05/19/2026
Time once again for the Tuesday Tally!
Week of May 12, 2026 – May 19, 2026
Total Calls: 35
Local Calls: 28 , Interfacility Transfers (IFT): 7
IFT Mileage: 1,120 miles
Hours Out of Service: 29.5 hours
So far in 2026, we are averaging 34 calls a week.
On average, 9 of those 34 calls are IFTs. Weekly, IFTs represent an average of 45 hours out of service and 1,411 miles driven.
Managing this kind of transfer volume safely requires a deliberate focus on personnel health and strict risk mitigation. appropriate topics for Today, Tuesday, May 19: EMS Safety Day.
In a rural service where long-distance interfacility transfers routinely pull our crews out of the county for hours at a time, provider and patient safety is a core component of our daily risk management strategy. Two of our most vital local safeguards for protecting our crews, our patients, and the county’s fleet assets are the fatigue and environmental hazard policies.

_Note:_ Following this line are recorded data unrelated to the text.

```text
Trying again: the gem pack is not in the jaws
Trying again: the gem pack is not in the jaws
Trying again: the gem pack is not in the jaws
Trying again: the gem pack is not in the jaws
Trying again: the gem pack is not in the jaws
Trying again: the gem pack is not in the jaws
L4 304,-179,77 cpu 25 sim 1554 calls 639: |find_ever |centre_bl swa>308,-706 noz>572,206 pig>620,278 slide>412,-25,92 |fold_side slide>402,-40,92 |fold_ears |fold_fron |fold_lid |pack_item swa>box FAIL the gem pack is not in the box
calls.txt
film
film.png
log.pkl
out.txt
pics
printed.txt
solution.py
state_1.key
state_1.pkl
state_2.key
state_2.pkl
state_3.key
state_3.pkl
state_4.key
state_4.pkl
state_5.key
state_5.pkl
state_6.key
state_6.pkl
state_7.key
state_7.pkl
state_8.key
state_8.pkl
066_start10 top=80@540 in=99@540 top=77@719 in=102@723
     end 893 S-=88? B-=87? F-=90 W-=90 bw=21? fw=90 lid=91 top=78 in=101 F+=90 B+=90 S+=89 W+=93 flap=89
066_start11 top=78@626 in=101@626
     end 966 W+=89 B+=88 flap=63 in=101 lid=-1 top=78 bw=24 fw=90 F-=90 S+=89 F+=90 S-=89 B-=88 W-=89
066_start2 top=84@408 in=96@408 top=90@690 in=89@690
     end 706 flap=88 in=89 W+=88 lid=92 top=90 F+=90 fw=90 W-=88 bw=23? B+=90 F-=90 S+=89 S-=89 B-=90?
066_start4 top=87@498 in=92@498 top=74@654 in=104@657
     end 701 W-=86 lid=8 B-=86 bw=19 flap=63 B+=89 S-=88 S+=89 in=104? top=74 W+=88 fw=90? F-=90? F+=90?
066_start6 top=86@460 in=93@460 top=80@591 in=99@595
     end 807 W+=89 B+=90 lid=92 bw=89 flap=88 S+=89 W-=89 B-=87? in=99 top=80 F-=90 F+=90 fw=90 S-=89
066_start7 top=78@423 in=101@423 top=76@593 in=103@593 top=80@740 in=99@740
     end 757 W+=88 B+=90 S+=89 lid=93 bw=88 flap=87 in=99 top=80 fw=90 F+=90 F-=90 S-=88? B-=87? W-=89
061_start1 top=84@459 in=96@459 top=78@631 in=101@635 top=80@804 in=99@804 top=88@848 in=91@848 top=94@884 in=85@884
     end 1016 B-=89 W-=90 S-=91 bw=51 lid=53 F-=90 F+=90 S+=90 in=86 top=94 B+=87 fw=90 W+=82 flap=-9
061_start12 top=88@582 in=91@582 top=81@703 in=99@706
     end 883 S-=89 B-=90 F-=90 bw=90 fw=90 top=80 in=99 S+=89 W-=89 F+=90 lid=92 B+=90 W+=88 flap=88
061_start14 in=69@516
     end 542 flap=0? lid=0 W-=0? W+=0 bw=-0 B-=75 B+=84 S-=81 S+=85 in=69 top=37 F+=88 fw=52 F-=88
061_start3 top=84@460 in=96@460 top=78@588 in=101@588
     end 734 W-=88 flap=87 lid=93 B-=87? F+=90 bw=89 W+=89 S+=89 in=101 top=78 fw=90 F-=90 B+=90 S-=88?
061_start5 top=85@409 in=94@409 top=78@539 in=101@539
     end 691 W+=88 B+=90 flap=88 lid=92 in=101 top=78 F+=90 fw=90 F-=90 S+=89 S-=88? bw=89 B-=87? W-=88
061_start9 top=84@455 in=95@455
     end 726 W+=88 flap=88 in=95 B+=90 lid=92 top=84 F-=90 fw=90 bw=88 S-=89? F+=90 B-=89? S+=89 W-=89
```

The Fatigue policy involves a formula called the fatigue matrix, which acts to monitor and regulate crew exhaustion during high-volume periods. When a crew hits a specific threshold of consecutive hours of high call volume or intensive long-distance transports, the policy is invoked. This triggers mandatory down-time and pulls a crew out of the first-line transfer rotation to guarantee adequate rest before they get behind the wheel again.
The Environmental hazard policy establishes absolute parameters for when our ambulances can and cannot be committed to long-distance regional transfers during adverse conditions (like flash flooding!). We monitor live MoDOT road data and local weather advisories. Under the policy, if regional or arterial roads are designated as completely covered or hazardous, long-distance IFTs are immediately restricted until conditions improve.
These policies actively protect our personnel and our physical assets from increased probability of fatigue-induced error and heightened threats associated with high-risk driving environments.